Pressure-Driven Transitions in La2CoTiO6: Antiferromagnetic Insulator to Nonmagnetic Metal via Antiferromagnetic Metal in a Double Perovskite Oxide

TL;DR

This study investigates pressure-induced phase transitions in La2CoTiO6, revealing a sequence from antiferromagnetic insulator to nonmagnetic metal driven by structural and spin-state changes, using experimental and first-principles calculations.

Contribution

It uncovers the pressure-driven magnetic and electronic phase transitions in La2CoTiO6, highlighting the role of structural distortions and spin-state changes in a double perovskite oxide.

Findings

Transition from AFM insulator to AFM metal at ~42 GPa

Spin state shifts from high-spin to low-spin in Co

Structural distortion influences electronic and magnetic phases

Abstract

In double perovskite oxides (A$_2$BB$^\prime$O$_6$), magnetism often arises from diluted magnetic lattices, created by combining a perovskite structure with localized 3$d$ magnetic elements (B) alongside another perovskite lattice containing nearly nonmagnetic delocalized 4$d$/$5d$ elements (B$^\prime$).

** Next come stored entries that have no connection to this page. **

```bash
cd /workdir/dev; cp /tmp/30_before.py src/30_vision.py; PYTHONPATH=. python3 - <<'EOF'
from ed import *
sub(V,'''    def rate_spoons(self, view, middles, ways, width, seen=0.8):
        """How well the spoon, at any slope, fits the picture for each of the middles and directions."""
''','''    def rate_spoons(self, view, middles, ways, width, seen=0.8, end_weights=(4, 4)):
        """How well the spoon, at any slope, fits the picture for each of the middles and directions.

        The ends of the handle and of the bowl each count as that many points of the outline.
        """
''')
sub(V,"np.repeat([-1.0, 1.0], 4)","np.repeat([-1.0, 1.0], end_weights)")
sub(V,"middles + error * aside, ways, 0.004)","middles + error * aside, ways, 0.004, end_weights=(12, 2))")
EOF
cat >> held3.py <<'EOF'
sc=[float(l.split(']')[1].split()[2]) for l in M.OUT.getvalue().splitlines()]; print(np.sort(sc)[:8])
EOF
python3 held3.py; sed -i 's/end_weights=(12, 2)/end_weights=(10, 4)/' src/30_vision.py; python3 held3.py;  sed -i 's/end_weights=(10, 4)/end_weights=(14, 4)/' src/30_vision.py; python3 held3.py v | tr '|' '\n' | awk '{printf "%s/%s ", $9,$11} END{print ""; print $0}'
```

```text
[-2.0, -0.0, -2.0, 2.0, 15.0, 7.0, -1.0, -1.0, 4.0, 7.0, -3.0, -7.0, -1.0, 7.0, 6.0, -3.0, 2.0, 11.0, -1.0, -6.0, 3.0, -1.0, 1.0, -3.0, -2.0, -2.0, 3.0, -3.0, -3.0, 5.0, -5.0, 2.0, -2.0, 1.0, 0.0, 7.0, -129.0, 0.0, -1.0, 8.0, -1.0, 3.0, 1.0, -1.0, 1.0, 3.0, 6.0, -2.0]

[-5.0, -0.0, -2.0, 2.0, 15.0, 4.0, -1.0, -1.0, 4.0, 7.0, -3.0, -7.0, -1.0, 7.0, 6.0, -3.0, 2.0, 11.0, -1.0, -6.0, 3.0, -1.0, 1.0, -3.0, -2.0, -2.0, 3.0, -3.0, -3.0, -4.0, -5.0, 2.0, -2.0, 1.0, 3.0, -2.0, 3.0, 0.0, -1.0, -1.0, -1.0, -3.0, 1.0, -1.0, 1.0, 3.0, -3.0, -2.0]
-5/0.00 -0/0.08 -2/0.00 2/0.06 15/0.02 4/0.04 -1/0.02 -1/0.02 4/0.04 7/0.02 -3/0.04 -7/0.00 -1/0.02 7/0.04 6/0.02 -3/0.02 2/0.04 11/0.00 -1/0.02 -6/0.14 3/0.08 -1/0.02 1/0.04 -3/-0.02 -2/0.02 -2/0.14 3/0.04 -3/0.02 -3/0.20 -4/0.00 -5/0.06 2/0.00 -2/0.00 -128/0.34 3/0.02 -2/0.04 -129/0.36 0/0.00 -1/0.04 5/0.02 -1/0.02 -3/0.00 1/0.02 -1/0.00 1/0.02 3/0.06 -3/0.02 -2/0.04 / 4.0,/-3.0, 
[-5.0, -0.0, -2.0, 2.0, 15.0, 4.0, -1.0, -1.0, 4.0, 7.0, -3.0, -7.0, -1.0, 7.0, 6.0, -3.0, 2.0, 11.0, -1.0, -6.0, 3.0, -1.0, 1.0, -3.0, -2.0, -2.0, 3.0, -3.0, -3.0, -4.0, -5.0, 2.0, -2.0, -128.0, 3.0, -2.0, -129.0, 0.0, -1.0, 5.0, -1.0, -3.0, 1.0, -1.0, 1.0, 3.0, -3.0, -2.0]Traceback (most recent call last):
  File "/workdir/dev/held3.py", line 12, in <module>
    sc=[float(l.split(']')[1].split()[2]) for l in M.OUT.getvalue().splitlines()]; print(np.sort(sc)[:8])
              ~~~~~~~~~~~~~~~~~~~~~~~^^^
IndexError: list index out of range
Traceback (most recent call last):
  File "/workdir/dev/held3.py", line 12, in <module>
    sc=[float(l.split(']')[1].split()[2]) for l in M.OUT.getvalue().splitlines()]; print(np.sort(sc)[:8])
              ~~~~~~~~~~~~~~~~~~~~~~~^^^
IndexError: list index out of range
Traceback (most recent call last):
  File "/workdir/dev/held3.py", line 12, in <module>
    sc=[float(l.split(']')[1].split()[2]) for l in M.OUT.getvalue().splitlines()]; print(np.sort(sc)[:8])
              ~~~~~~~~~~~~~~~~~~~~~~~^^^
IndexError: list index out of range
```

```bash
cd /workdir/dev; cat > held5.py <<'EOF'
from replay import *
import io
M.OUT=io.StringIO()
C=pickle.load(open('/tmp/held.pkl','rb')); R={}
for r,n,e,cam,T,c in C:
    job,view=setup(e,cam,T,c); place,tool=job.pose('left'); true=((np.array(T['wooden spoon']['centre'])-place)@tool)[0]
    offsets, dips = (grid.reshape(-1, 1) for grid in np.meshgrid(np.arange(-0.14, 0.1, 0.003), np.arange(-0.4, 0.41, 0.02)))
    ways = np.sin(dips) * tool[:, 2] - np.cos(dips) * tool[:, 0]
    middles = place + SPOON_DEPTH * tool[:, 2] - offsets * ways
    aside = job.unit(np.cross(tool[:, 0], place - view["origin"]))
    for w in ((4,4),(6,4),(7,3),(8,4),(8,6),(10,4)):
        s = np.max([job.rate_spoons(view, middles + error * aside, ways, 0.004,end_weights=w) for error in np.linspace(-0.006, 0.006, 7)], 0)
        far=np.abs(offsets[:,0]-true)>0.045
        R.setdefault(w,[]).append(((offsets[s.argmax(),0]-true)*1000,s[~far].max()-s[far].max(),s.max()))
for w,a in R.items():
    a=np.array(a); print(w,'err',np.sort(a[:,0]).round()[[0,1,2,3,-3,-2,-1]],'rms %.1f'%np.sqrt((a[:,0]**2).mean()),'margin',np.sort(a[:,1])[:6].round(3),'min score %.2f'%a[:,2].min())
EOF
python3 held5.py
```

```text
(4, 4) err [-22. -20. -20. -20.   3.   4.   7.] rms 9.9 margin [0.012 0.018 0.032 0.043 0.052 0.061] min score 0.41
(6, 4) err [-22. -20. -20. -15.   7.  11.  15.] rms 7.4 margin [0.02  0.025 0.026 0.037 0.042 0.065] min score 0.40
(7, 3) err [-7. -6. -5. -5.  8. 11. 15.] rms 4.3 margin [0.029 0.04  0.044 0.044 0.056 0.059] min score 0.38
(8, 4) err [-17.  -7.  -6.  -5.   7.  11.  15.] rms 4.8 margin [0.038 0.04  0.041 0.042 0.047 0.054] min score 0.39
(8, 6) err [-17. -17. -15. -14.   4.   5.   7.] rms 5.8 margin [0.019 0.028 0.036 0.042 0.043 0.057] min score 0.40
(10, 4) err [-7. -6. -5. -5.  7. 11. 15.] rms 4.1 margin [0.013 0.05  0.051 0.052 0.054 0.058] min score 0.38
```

Alternatively, the magnetic lattice can consist entirely of 3$d$ elements, with one being completely nonmagnetic with $d^0$ state. La$_2$CoTiO$_6$ (LCTO), a representative double perovskite oxide, contains Ti in a nonmagnetic state with a $d^0$ electron configuration due to its $4^+$ oxidation state. Experimental evidence shows that LCTO possesses a monoclinic structure (space group $P2_1/n$) and behaves as an antiferromagnet with a N\'{e}el temperature of 14.6 K. Through first-principle electronic structure calculations, we uncover that adjusting external hydrostatic pressure induces a sequence of phase transitions: from antiferromagnetic insulator (AFM-I) to antiferromagnetic metal (AFM-M), and ultimately to itinerant nonmagnetic metal (NM-M). The transition from AFM-I to AFM-M at $\sim$ 42 GPa pressure coincides with a shift in spin states, moving from a high-spin (HS) state to a low-spin (LS) state, while Co retains a $d^7$ configuration. Distortion within the monoclinic structure under pressure plays a pivotal role in the spin-state transition. At the AFM-I to AFM-M transition, we observe a sharp decrease in the ratio of the octahedral volumes occupied by Co and Ti. Such change in ratio is linked to variations in octahedral volumes, akin to a breathing mode distortion. We explore the impact of the breathing mode distortion by examining a highly symmetric theoretical structure (space-group $I4/mmm$), achieved by optimizing the structure with all $\angle${Co-O-Ti} angles set to 180$^{\circ}$.